DF610110RO

                                  STATE OF NEW YORK
                      DIVISION OF HOUSING AND COMMUNITY RENEWAL
                            OFFICE OF RENT ADMINISTRATION
                                     GERTZ PLAZA
                               92-31 UNION HALL STREET
                               JAMAICA, NEW YORK 11433

      ------------------------------------X 
      IN THE MATTER OF THE ADMINISTRATIVE    ADMINISTRATIVE REVIEW
      APPEAL OF                              DOCKET NO.: DF610110RO

       5700-5800-5900 Arlington              DRO DOCKET NO.:  BJ610528R
       Avenue Association
                                             TENANT: G. & L. Stolowitz           
                              PETITIONER    
      ------------------------------------X                             

            ORDER AND OPINION GRANTING PETITION FOR ADMINISTRATIVE REVIEW
                                       IN PART

      On June 6, 1989, the above-named owner timely filed a Petition for 
      Administrative Review against an order of a Rent Administrator, issued on 
      May 23, 1989, concerning the housing accommodations known as Apt. 22S at 
      5700 Arlington Avenue in the Bronx, New York, wherein the Rent 
      Administrator determined that the owner had willfully overcharged the 
      tenant.

      The tenant had initiated this proceeding by filing a complaint of rental 
      overcharge alleging: "Pool - - 1986=$120, 1987=$190 -- excess of 6% 
      allowed." (Later submissions made clear that the complaint pertained not to 
      the pool, but to "cabanas" associated therewith, the seasonal rental of 
      which had risen by the aforementioned $70 in one year.)

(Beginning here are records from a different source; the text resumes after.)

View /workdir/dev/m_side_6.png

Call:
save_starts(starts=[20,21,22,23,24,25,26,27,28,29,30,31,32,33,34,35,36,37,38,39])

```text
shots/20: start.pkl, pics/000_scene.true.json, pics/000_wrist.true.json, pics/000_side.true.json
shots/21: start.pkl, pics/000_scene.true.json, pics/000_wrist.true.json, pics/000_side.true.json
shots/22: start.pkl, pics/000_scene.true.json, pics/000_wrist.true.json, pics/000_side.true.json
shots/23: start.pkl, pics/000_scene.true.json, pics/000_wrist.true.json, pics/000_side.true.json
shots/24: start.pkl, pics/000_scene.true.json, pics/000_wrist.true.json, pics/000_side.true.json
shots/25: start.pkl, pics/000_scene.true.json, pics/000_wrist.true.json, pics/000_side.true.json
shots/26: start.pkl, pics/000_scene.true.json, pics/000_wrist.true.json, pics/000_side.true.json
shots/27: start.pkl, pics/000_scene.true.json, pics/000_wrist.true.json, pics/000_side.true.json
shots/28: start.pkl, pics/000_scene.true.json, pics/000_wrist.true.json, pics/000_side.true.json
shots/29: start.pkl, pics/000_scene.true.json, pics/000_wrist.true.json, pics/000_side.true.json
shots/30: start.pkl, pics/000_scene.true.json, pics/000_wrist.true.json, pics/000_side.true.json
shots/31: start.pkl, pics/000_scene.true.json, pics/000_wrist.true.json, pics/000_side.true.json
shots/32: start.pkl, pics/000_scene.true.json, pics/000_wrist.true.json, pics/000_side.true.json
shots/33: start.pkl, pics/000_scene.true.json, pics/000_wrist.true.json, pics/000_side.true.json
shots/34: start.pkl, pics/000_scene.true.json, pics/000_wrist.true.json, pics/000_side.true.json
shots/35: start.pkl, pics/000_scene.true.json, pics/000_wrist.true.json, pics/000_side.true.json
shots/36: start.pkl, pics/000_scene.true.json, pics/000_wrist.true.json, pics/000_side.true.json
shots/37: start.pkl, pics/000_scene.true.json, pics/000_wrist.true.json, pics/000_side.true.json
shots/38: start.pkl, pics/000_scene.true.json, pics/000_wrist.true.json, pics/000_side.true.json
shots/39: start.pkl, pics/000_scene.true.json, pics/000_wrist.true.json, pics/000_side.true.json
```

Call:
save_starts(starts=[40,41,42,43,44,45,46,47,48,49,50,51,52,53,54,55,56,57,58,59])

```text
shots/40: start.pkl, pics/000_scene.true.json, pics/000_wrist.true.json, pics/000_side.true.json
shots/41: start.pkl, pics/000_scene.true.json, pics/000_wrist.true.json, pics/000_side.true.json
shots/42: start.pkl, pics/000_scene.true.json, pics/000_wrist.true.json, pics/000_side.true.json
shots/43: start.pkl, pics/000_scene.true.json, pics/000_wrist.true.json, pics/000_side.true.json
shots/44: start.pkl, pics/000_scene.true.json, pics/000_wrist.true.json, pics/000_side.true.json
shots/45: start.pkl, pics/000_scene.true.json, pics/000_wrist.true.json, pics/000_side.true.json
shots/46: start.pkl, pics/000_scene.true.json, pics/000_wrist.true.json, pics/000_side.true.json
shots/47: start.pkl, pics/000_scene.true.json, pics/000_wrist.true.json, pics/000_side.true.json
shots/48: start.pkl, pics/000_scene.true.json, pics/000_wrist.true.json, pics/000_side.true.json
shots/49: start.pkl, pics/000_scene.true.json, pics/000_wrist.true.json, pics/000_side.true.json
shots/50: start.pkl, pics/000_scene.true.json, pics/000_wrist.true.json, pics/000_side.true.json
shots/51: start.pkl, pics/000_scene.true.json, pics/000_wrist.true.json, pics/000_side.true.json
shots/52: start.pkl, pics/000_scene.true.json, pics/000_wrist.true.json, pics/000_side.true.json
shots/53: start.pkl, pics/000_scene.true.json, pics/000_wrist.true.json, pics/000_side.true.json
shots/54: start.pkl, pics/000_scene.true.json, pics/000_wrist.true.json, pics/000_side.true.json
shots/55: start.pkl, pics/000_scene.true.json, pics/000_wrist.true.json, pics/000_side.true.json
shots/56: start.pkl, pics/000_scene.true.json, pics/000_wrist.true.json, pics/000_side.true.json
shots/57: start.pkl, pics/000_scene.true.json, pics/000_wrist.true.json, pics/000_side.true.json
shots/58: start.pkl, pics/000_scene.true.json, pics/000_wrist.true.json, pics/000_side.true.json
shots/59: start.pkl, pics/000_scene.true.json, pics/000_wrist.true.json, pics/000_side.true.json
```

      The owner responded: that the "cabana" is "merely a table with an umbrella 
      and four (4) chairs"; that the three-building complex in which the tenant 
      lives has 1,308 tenants, but only 150 cabanas "available to members of the 
      pool on a first come first served basis "; that said pool was "operated by 
      a separate, independent contractor," which was also the case with the prior 
      owner; that the pool is available "only to tenants of the premises for a 
      seasonal rate to be member of the pool"; that "a separate charge for pool 
      membership was always made by a pool operator, of which there was no common 
      ownership between the owner and the operator"; and that, in view of the 
      foregoing, the seasonal rental of cabanas is not subject to the Rent 
      Stabilization Code.

      Later the owner submitted documents showing outside management of the pool 
      starting in 1980, commenting that the pool and cabanas were not provided 
      for in the tenant's lease.

      The tenant responded with a copy of another tenant's submission in a 
      similar proceeding, to the effect that he had commenced occupancy in 1962 
      and that after the first two summers the building management had introduced 
      the "cabanas" here at issue, not contracting for outside management until 
      it had been "decided to go co-op."
       
      In the ensuing order, here appealed, the Rent Administrator found that the 
      "seasonal rental" was $120.00 in 1986 and $190.00 in 1987, and determined 
      that the permissible increases between those years (under order number 18 
      of the Rent Guidelines Board) was $7.20, leaving an overcharge of $62.80 







          DF610110RO


      for the season, and that the overcharge had been willful, so that it had to 
      be trebled for payment to the tenant.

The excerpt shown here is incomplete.